That night I got a message from my coworker that the police had contacted her. The wallet had been returned by someone who asked to remain anonymous. It had everything in it that was there when I lost it, down to the very last yen.

I quickly learned that this is a country where you can trust people. People, for the most part, have good intentions, and although I can't speak Japanese, they still treat me with respect and courtesy. 



The town I live in is beautiful, and every time I leave my house I have the pleasure of looking at the Alps. Life here is pretty mellow, similar to living in any Western mountain town. Although I easily get bored, I keep reminding myself that the fun starts in October, with the arrival of the winter season. I came here not just to teach, but to snowboard, and I am in one of the best locations in the world for it. Every time I look at the Alps  I remind myself that it'll be worth the wait.




In the meantime, I am exploring, biking, spending a lot of time in parks and outside, listening to music, writing and just getting settled into this new life.

























Wednesday, April 24, 2013

Japan: Chapter One

I write this from a room that is mine. It doesn't feel like my room, or maybe I don't feel like myself in this room, but I am positive it is mine, because scattered around me are possessions I have accumulated over the past few years. Surrounded by materialistic items that I most likely don't need, and that I paid an absurd amount for in overweight luggage fees as I moved from one country to another. On the wall hangs a Thai silk tapestry, and a giant print that I bought at my college's art show. It reads, "Santa Cruz, Home of the Weird." I tacked these to the wall last night, I guess to make myself feel more comfortable here. To remind myself of who I am. Where I've been.

I'm living alone now, and I would rather not. It's too quite when I come home after work, and the idea of no one being here when I arrive, and no one coming home later in the evening is depressing. I put a cheap glass mug on the table and filled it with paint brushes and over priced pens, as a reminder that I have ways to spend my time. There is a yoga mat laying on the floor, beneath my bedroom window. For now, the only sound that fills the space around me, is the clicking of the keyboard as my finger hits each letter. I type really loud. This is a fact.
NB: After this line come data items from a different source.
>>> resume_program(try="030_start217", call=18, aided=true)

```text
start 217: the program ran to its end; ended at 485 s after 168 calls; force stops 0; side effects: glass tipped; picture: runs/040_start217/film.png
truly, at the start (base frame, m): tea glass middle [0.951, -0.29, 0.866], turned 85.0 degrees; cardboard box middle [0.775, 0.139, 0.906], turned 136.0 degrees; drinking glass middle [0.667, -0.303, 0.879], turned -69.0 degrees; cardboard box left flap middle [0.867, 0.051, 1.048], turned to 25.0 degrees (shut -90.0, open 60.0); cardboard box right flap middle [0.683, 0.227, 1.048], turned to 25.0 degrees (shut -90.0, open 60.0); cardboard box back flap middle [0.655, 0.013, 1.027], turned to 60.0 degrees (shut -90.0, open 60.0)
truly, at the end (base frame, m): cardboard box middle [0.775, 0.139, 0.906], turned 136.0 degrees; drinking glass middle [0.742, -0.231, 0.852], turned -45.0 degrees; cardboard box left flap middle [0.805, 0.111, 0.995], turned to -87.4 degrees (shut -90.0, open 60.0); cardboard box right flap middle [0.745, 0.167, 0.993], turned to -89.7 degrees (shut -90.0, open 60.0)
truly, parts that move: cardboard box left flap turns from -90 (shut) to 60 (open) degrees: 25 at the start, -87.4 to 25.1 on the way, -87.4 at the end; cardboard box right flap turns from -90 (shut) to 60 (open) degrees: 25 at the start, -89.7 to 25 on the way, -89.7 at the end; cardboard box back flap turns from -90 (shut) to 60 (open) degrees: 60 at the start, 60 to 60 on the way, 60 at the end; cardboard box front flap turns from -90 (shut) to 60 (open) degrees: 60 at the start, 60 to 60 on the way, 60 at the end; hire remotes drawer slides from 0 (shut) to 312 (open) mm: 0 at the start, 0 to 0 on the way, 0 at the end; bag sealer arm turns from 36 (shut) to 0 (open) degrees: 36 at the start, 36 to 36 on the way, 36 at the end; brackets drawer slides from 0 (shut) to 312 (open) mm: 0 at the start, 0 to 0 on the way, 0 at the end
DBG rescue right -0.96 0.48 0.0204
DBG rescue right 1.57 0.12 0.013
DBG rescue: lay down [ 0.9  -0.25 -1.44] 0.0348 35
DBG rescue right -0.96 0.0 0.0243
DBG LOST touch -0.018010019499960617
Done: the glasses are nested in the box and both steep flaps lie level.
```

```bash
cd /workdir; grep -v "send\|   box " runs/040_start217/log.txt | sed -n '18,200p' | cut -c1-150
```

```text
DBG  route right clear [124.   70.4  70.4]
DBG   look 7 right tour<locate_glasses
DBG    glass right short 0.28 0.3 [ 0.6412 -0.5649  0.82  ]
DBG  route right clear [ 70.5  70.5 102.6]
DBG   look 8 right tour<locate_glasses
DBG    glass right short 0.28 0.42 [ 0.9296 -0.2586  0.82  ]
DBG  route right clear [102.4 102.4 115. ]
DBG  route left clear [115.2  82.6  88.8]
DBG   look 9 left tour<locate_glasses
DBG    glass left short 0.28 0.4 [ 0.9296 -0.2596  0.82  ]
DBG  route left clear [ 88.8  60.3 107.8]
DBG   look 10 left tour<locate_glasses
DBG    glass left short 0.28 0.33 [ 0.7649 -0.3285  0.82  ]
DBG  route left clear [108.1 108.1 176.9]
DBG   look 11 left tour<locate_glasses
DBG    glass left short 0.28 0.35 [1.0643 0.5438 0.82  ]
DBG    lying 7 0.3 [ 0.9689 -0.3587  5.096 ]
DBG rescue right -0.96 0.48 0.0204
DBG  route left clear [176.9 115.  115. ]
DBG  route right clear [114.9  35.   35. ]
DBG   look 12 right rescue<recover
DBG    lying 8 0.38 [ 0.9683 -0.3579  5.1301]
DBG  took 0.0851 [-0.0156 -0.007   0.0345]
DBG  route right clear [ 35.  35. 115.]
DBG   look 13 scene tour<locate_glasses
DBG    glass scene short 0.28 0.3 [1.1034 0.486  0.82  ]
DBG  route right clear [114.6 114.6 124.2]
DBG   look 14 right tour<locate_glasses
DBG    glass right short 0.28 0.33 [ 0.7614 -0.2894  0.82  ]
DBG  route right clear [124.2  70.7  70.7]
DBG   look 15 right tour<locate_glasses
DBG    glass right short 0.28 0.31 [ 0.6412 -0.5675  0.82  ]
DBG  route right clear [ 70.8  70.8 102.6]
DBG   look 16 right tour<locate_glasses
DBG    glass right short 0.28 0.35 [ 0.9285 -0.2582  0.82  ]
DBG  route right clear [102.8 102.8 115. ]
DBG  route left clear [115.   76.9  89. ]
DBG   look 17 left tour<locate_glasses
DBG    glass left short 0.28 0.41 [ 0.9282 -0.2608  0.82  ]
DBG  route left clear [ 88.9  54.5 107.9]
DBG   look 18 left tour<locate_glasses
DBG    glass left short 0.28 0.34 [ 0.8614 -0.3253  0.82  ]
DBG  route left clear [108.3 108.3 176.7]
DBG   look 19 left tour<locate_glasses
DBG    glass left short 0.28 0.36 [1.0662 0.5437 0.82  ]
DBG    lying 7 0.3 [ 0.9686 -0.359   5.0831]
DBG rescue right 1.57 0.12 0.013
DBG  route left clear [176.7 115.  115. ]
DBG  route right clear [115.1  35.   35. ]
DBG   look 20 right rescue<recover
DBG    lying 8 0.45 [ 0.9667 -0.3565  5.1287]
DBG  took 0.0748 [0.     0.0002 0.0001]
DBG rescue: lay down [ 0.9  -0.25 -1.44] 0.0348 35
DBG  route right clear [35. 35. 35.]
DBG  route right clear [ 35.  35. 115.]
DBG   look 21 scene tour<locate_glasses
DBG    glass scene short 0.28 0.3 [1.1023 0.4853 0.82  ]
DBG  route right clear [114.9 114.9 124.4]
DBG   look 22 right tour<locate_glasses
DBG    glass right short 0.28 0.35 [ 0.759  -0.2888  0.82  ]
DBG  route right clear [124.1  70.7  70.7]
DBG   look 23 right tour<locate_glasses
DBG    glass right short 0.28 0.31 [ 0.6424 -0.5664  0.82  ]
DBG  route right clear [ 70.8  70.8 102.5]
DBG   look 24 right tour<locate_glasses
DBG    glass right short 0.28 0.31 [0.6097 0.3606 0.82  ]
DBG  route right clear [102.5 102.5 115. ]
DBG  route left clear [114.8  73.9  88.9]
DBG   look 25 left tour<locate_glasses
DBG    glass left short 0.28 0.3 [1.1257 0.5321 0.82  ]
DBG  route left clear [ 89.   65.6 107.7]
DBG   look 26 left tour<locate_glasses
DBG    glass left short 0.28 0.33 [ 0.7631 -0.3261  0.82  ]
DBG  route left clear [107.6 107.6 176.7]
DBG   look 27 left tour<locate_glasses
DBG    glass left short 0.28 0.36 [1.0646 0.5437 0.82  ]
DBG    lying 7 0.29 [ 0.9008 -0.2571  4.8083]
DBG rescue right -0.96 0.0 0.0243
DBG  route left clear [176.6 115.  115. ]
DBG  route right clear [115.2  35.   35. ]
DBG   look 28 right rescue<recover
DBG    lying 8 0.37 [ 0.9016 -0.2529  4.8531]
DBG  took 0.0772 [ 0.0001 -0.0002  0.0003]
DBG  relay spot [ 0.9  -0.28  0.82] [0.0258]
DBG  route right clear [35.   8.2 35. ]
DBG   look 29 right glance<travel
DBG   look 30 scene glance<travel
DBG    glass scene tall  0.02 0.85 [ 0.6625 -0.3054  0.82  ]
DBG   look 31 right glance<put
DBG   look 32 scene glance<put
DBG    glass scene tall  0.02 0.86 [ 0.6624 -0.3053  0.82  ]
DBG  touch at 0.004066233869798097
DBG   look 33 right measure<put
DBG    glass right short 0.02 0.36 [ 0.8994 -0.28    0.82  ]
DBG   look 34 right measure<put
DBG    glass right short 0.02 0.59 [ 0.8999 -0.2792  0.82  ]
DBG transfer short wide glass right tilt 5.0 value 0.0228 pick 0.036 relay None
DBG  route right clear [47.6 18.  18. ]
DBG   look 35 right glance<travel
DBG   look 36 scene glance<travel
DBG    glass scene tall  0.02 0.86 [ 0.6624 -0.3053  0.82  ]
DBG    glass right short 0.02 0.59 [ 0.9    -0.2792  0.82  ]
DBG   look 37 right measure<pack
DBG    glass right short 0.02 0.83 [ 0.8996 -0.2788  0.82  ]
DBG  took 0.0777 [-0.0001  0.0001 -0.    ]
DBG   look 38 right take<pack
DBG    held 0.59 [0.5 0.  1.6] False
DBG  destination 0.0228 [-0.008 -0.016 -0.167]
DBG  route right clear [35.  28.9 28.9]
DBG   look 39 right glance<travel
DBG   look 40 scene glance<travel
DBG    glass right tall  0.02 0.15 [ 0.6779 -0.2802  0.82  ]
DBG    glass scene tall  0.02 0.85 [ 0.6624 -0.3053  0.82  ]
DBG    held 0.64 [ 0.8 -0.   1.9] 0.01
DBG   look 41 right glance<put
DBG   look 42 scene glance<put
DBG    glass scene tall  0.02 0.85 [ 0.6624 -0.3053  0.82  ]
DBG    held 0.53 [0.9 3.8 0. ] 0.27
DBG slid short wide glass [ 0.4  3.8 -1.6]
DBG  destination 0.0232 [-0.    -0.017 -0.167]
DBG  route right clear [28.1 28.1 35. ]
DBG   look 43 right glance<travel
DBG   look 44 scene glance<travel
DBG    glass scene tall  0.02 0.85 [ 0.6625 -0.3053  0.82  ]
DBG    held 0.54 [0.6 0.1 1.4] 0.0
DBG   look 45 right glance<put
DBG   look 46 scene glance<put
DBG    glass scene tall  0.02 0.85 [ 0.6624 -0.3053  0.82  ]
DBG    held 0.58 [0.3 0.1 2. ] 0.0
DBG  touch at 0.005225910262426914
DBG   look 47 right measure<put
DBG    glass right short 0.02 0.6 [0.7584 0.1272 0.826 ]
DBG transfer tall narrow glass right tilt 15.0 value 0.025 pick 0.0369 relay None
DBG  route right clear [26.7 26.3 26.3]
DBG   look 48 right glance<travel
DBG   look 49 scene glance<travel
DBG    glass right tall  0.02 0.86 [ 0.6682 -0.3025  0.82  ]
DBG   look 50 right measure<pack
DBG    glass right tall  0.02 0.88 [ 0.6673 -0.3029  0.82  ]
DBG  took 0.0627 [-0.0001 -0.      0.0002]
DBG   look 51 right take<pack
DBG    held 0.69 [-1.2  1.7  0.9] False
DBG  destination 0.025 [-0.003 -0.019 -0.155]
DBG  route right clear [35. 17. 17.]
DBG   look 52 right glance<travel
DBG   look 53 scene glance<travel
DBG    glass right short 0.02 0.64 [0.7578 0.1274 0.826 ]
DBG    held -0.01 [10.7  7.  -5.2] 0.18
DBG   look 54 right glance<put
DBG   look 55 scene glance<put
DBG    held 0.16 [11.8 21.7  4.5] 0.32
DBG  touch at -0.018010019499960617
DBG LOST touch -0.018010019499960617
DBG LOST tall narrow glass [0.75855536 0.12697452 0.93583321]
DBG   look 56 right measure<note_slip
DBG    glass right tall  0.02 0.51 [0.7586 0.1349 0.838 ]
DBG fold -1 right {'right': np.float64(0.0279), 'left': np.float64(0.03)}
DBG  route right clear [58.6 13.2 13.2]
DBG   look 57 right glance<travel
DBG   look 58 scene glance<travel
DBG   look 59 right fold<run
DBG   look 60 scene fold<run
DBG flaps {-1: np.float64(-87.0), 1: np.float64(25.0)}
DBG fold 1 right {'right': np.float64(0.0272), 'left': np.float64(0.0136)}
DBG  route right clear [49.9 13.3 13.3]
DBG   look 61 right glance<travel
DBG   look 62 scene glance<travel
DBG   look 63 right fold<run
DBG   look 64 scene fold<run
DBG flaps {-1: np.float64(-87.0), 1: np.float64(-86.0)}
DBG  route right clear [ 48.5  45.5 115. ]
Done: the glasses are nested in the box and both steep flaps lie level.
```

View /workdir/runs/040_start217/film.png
On Friday night I arrived in Tokyo somewhere before midnight, and took a taxi straight to a friend's house. One of my favorite people from the States had arrived in Tokyo the same day, and we were both staying with our mutual friend. This was planned, it was not by chance. From the instant I arrived at his flat, the weekend entered another dimension where everything would be blurred by alcohol and stormy weather. There was an all nighter where I found myself lost in Tokyo circa 6 am, and ended up passing out in an Australian's hotel room, who I met at 711, followed by a night of costume karaoke, where I dressed as Winnie the Pooh and sang hip hop songs that I wasn't as familiar with as I had originally thought. We drank beer out of glasses that were bigger than out heads, ate food that was raw, and hung from trees in the Imperial Palace in the rain. The weekend was beautiful, as it is when you are with people you truly enjoy, and Sunday evening came too soon.



I dragged too much luggage through the subways of Tokyo, constantly stopping to take breaks, as the weight I was carrying was in total more than my body weight. I loathed myself for needing to own all of this bullshit. For not being able to let go of these things that were physically weighing me down. At any moment I could have stopped and started throwing things away. But I couldn't bring myself to do it. And if you were in my situation, you wouldn't be able to either. An inability, even if only temporarily, to part with items we didn't come into this world with, and won't be leaving with. What does that say about us?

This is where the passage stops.